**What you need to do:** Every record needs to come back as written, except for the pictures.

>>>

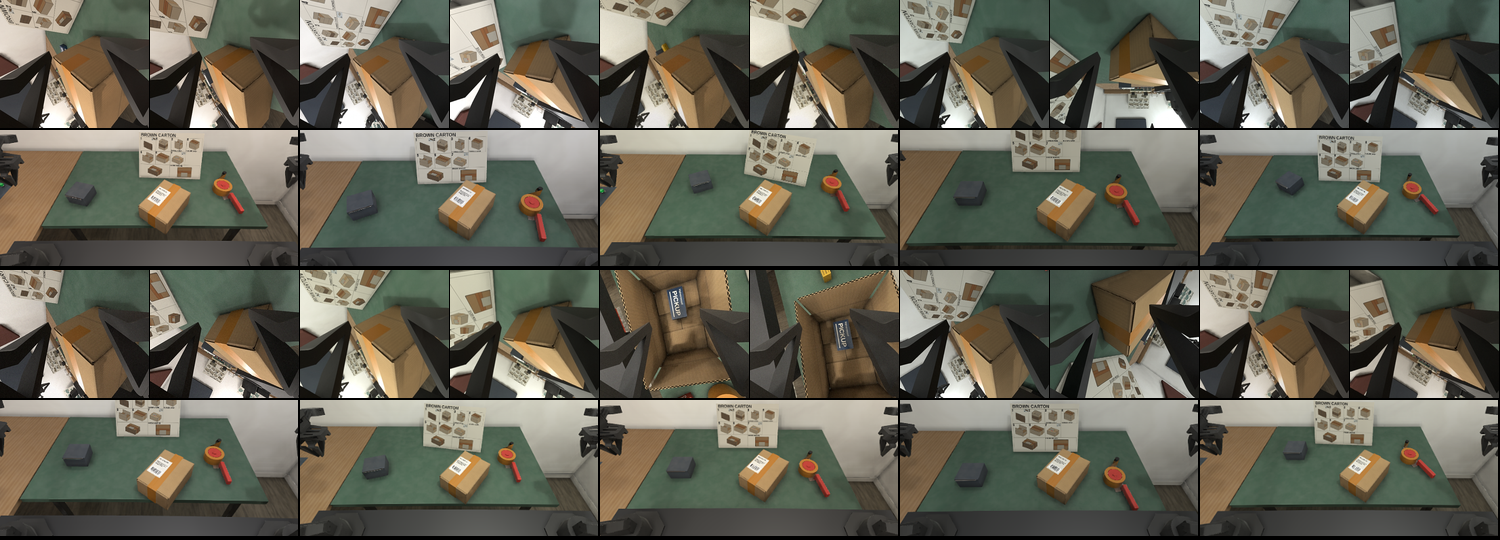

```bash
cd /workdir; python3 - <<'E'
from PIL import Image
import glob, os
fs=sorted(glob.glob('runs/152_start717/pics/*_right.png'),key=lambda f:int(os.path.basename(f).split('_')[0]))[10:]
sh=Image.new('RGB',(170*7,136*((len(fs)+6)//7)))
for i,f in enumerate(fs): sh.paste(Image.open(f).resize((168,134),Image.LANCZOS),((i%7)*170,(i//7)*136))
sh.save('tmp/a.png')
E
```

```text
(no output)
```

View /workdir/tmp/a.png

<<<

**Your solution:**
```bash
cd /workdir; python3 - <<'E'
from PIL import Image
import glob, os
fs=sorted(glob.glob('runs/152_start717/pics/*_right.png'),key=lambda f:int(os.path.basename(f).split('_')[0]))[10:]
sh=Image.new('RGB',(170*7,136*((len(fs)+6)//7)))
for i,f in enumerate(fs): sh.paste(Image.open(f).resize((168,134),Image.LANCZOS),((i%7)*170,(i//7)*136))
sh.save('tmp/a.png')
E
```

```text
(no output)
```

View /workdir/tmp/a.png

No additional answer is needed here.